Above all, he had to keep his agent’s wits constantly alert against the seemingly limitless tolerance of the Firm, for how could we ever dare believe, either of us, that the dear, dead wood of England was not a cladding for some masterly game being played inside? Imagine the headaches Axel had, as Pym went on producing his mountains of intelligence material, to persuade his masters they were not the victims of some grand imperialist deception! The Czechs admired you so much, Jack. The old ones knew you from the war. They knew your skills and respected them. They knew the dangers, every day, of underestimating their wily adversary. Axel had to fight toe to toe with them, more than once. He had to argue with the very henchmen who had tortured him, in order to prevent them from pulling Pym out of the field and giving him a little of the medicine they periodically dished out to one another, on the off chance of extracting a true confession from him: “Yes, I am Brotherhood’s man!” they wanted him to scream. “Yes, I am here to plant disinformation on you. To distract your eye from our anti-Socialist operations. And yes, Axel is my accomplice. Take me, hang me, anything but this.” But Axel prevailed. He begged and bullied and slammed the table, and when still more purges were planned to explain the chaos left behind by the last ones, he scared his enemies into silence by threatening to expose them for their insufficient appreciation of the historically inevitable imperialist decay. And Pym helped him every inch of the distance. Sat again at his sickbed — if only metaphorically — gave him nourishment and courage, held up his spirits. Ransacked the Station files. Armed him with outrageous examples of the Firm’s incompetence worldwide. Until, fighting thus for their mutual survival, Pym and Axel drew still closer together, each laying the irrational burdens of his country at the other’s feet.

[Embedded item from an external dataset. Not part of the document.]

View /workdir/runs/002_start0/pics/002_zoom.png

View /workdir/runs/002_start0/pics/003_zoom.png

And once in a while, when a battle was over and won, or a great scoop had been achieved on one side or the other, Axel would put on the play clothes of the libertine and arrange a midnight dash to his frugal equivalent of St. Moritz, which was a small white castle in the Giant Mountains, set aside by his service for people they thought the world of. The first time they went there was for an anniversary celebration, in a limousine with blackened windows. Pym had been in Prague two years.

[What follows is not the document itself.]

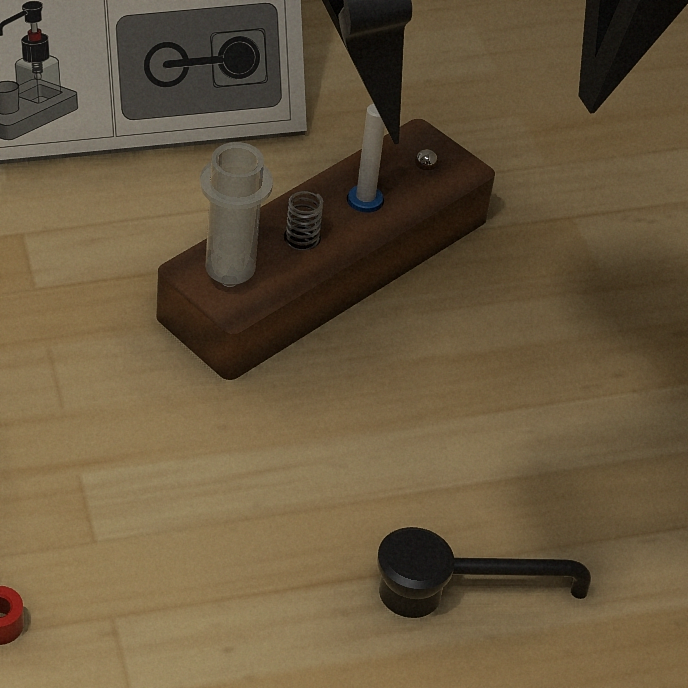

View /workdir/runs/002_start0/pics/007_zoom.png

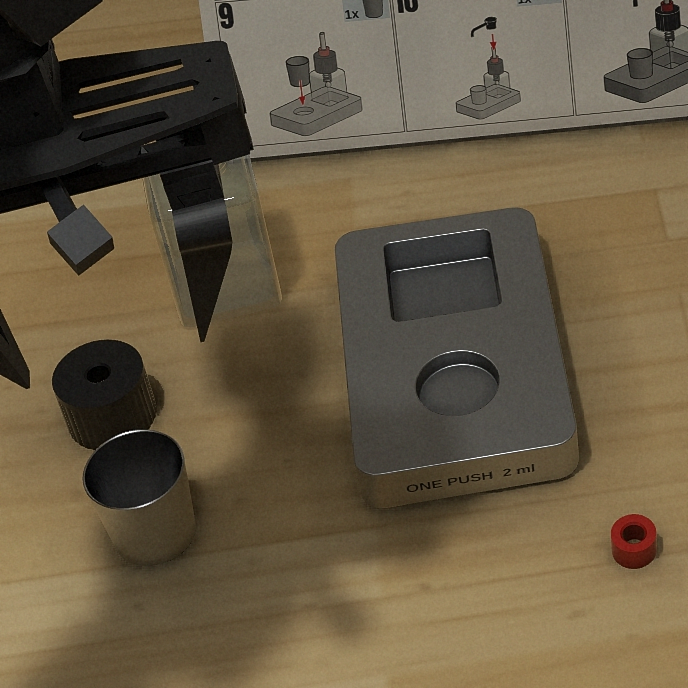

“I have decided to present you with an excellent new agent, Sir Magnus,” Axel announced as they zigzagged contentedly up the gravel road. “The Watchman network is lamentably short of industrial intelligence. The Americans are pledged to the collapse of our economy, but the Firm is providing nothing to support their optimism. How would you regard a middle executive from our great National Bank of Czechoslovakia, with access to some of our most serious mismanagements?”
“Where am I supposed to have found him?” Pym countered cautiously, for these were delicate decisions, requiring lengthy correspondence with Head Office before the approach to a new potential source was licensed.
The dinner table was laid for three, the candelabra lit. The two men had taken a long, slow walk in the forest and now they were drinking an apéritif before the fire, waiting for their guest.
“How is Belinda?” said Axel.
This was not a subject they often discussed, for Axel had little patience with unsatisfactory relationships.
“Fine, thank you, as always.”
“That’s not what our microphones tell us. They say you fight like two dogs day and night. Our listeners are becoming thoroughly depressed by you both.”
“Tell them we’ll mend our ways,” said Pym with a rare flash of bitterness.
A car was coming up the hill. They heard the footsteps of the old servant crossing the hall, and the rattle of bolts.
“Meet your new agent,” Axel said.
The door banged open and Sabina marched in. A little more matronly, perhaps, at the hips: one or two hard lines of officialdom around the jaw; but his delicious Sabina all the same. She was wearing a stern black dress with a white collar, and clumpy black court shoes that must have been her pride, for they had green brilliants on the straps and the sheen of imitation suède. Seeing Pym, she drew up sharply and scowled at him in suspicion. For a moment, her manner reflected the most radical disapproval. Then to his delight she burst out laughing her crazy Slav laugh, and ran to cover him with her body, much as she had done in Graz when he took his first faltering lessons in Czech.